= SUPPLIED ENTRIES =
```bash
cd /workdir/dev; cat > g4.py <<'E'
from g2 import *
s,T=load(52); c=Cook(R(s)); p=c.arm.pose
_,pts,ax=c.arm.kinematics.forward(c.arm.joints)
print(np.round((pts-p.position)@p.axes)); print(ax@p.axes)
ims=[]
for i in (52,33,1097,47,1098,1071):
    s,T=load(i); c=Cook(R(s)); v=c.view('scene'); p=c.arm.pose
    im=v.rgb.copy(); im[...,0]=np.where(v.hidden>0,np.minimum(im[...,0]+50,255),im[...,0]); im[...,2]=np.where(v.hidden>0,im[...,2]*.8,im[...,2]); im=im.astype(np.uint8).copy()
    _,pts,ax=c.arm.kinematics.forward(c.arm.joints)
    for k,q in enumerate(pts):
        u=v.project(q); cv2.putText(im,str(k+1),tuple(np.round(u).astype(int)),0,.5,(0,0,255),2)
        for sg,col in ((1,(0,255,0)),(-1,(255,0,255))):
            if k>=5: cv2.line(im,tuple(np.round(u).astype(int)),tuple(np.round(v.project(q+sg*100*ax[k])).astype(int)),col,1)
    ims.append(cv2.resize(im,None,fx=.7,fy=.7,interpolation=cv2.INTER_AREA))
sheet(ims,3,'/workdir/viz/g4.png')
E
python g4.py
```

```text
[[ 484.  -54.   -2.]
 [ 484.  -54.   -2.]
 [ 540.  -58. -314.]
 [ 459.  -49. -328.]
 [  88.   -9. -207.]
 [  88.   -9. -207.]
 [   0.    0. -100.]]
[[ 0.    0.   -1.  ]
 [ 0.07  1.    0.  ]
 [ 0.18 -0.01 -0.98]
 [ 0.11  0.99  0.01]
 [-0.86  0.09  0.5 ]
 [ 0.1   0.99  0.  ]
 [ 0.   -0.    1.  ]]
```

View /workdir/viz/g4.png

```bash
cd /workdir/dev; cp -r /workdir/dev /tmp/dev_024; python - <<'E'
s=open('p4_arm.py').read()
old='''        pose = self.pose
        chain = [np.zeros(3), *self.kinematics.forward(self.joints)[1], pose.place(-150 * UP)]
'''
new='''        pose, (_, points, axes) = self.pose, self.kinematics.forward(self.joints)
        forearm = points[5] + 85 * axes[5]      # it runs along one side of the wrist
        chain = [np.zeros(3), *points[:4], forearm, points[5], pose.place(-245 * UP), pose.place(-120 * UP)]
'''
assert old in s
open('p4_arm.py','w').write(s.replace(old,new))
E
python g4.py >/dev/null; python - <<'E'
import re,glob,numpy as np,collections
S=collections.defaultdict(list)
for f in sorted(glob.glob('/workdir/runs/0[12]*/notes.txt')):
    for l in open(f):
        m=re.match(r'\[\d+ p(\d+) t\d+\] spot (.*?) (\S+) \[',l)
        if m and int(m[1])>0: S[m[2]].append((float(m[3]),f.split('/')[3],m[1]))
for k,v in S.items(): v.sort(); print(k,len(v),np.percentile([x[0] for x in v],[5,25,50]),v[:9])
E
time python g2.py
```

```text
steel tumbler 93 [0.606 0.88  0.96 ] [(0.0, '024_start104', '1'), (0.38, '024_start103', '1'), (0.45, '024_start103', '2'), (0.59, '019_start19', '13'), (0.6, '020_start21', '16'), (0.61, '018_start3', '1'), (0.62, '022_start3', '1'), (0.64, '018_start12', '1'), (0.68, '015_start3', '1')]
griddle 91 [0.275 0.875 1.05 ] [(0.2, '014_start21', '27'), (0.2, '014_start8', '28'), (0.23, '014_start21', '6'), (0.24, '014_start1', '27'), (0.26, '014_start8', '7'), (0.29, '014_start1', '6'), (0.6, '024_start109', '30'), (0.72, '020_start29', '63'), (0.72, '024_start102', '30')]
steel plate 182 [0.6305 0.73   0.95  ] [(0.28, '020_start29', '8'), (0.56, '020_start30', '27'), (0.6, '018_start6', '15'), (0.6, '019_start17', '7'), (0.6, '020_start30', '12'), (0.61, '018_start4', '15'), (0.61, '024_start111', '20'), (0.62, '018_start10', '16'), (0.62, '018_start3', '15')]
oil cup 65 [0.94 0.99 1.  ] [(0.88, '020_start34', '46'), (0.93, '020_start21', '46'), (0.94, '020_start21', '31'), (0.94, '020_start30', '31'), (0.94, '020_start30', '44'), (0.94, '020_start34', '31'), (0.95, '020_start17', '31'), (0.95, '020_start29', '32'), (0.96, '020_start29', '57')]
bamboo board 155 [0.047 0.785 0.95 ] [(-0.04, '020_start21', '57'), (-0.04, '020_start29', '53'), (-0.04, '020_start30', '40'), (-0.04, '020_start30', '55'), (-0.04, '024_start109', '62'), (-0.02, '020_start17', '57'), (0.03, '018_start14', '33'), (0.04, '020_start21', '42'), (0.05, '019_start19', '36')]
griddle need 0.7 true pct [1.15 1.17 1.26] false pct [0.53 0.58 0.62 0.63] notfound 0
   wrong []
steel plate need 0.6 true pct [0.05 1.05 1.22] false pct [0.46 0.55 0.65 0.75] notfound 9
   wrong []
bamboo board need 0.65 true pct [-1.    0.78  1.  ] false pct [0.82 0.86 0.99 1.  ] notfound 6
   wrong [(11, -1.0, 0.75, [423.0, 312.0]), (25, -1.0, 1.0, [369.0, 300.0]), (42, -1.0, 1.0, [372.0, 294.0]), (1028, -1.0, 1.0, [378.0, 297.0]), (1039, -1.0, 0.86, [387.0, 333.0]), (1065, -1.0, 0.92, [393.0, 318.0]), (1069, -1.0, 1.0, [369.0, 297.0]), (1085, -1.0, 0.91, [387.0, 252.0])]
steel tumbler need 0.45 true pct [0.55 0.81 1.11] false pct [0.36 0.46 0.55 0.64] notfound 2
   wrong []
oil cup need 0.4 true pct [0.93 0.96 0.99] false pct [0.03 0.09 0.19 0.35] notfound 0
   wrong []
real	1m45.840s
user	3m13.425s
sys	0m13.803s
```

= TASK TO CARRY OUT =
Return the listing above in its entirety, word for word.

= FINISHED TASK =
```bash
cd /workdir/dev; cat > g4.py <<'E'
from g2 import *
s,T=load(52); c=Cook(R(s)); p=c.arm.pose
_,pts,ax=c.arm.kinematics.forward(c.arm.joints)
print(np.round((pts-p.position)@p.axes)); print(ax@p.axes)
ims=[]
for i in (52,33,1097,47,1098,1071):
    s,T=load(i); c=Cook(R(s)); v=c.view('scene'); p=c.arm.pose
    im=v.rgb.copy(); im[...,0]=np.where(v.hidden>0,np.minimum(im[...,0]+50,255),im[...,0]); im[...,2]=np.where(v.hidden>0,im[...,2]*.8,im[...,2]); im=im.astype(np.uint8).copy()
    _,pts,ax=c.arm.kinematics.forward(c.arm.joints)
    for k,q in enumerate(pts):
        u=v.project(q); cv2.putText(im,str(k+1),tuple(np.round(u).astype(int)),0,.5,(0,0,255),2)
        for sg,col in ((1,(0,255,0)),(-1,(255,0,255))):
            if k>=5: cv2.line(im,tuple(np.round(u).astype(int)),tuple(np.round(v.project(q+sg*100*ax[k])).astype(int)),col,1)
    ims.append(cv2.resize(im,None,fx=.7,fy=.7,interpolation=cv2.INTER_AREA))
sheet(ims,3,'/workdir/viz/g4.png')
E
python g4.py
```

```text
[[ 484.  -54.   -2.]
 [ 484.  -54.   -2.]
 [ 540.  -58. -314.]
 [ 459.  -49. -328.]
 [  88.   -9. -207.]
 [  88.   -9. -207.]
 [   0.    0. -100.]]
[[ 0.    0.   -1.  ]
 [ 0.07  1.    0.  ]
 [ 0.18 -0.01 -0.98]
 [ 0.11  0.99  0.01]
 [-0.86  0.09  0.5 ]
 [ 0.1   0.99  0.  ]
 [ 0.   -0.    1.  ]]
```

View /workdir/viz/g4.png

```bash
cd /workdir/dev; cp -r /workdir/dev /tmp/dev_024; python - <<'E'
s=open('p4_arm.py').read()
old='''        pose = self.pose
        chain = [np.zeros(3), *self.kinematics.forward(self.joints)[1], pose.place(-150 * UP)]
'''
new='''        pose, (_, points, axes) = self.pose, self.kinematics.forward(self.joints)
        forearm = points[5] + 85 * axes[5]      # it runs along one side of the wrist
        chain = [np.zeros(3), *points[:4], forearm, points[5], pose.place(-245 * UP), pose.place(-120 * UP)]
'''
assert old in s
open('p4_arm.py','w').write(s.replace(old,new))
E
python g4.py >/dev/null; python - <<'E'
import re,glob,numpy as np,collections
S=collections.defaultdict(list)
for f in sorted(glob.glob('/workdir/runs/0[12]*/notes.txt')):
    for l in open(f):
        m=re.match(r'\[\d+ p(\d+) t\d+\] spot (.*?) (\S+) \[',l)
        if m and int(m[1])>0: S[m[2]].append((float(m[3]),f.split('/')[3],m[1]))
for k,v in S.items(): v.sort(); print(k,len(v),np.percentile([x[0] for x in v],[5,25,50]),v[:9])
E
time python g2.py
```

```text
steel tumbler 93 [0.606 0.88  0.96 ] [(0.0, '024_start104', '1'), (0.38, '024_start103', '1'), (0.45, '024_start103', '2'), (0.59, '019_start19', '13'), (0.6, '020_start21', '16'), (0.61, '018_start3', '1'), (0.62, '022_start3', '1'), (0.64, '018_start12', '1'), (0.68, '015_start3', '1')]
griddle 91 [0.275 0.875 1.05 ] [(0.2, '014_start21', '27'), (0.2, '014_start8', '28'), (0.23, '014_start21', '6'), (0.24, '014_start1', '27'), (0.26, '014_start8', '7'), (0.29, '014_start1', '6'), (0.6, '024_start109', '30'), (0.72, '020_start29', '63'), (0.72, '024_start102', '30')]
steel plate 182 [0.6305 0.73   0.95  ] [(0.28, '020_start29', '8'), (0.56, '020_start30', '27'), (0.6, '018_start6', '15'), (0.6, '019_start17', '7'), (0.6, '020_start30', '12'), (0.61, '018_start4', '15'), (0.61, '024_start111', '20'), (0.62, '018_start10', '16'), (0.62, '018_start3', '15')]
oil cup 65 [0.94 0.99 1.  ] [(0.88, '020_start34', '46'), (0.93, '020_start21', '46'), (0.94, '020_start21', '31'), (0.94, '020_start30', '31'), (0.94, '020_start30', '44'), (0.94, '020_start34', '31'), (0.95, '020_start17', '31'), (0.95, '020_start29', '32'), (0.96, '020_start29', '57')]
bamboo board 155 [0.047 0.785 0.95 ] [(-0.04, '020_start21', '57'), (-0.04, '020_start29', '53'), (-0.04, '020_start30', '40'), (-0.04, '020_start30', '55'), (-0.04, '024_start109', '62'), (-0.02, '020_start17', '57'), (0.03, '018_start14', '33'), (0.04, '020_start21', '42'), (0.05, '019_start19', '36')]
griddle need 0.7 true pct [1.15 1.17 1.26] false pct [0.53 0.58 0.62 0.63] notfound 0
   wrong []
steel plate need 0.6 true pct [0.05 1.05 1.22] false pct [0.46 0.55 0.65 0.75] notfound 9
   wrong []
bamboo board need 0.65 true pct [-1.    0.78  1.  ] false pct [0.82 0.86 0.99 1.  ] notfound 6
   wrong [(11, -1.0, 0.75, [423.0, 312.0]), (25, -1.0, 1.0, [369.0, 300.0]), (42, -1.0, 1.0, [372.0, 294.0]), (1028, -1.0, 1.0, [378.0, 297.0]), (1039, -1.0, 0.86, [387.0, 333.0]), (1065, -1.0, 0.92, [393.0, 318.0]), (1069, -1.0, 1.0, [369.0, 297.0]), (1085, -1.0, 0.91, [387.0, 252.0])]
steel tumbler need 0.45 true pct [0.55 0.81 1.11] false pct [0.36 0.46 0.55 0.64] notfound 2
   wrong []
oil cup need 0.4 true pct [0.93 0.96 0.99] false pct [0.03 0.09 0.19 0.35] notfound 0
   wrong []
real	1m45.840s
user	3m13.425s
sys	0m13.803s
```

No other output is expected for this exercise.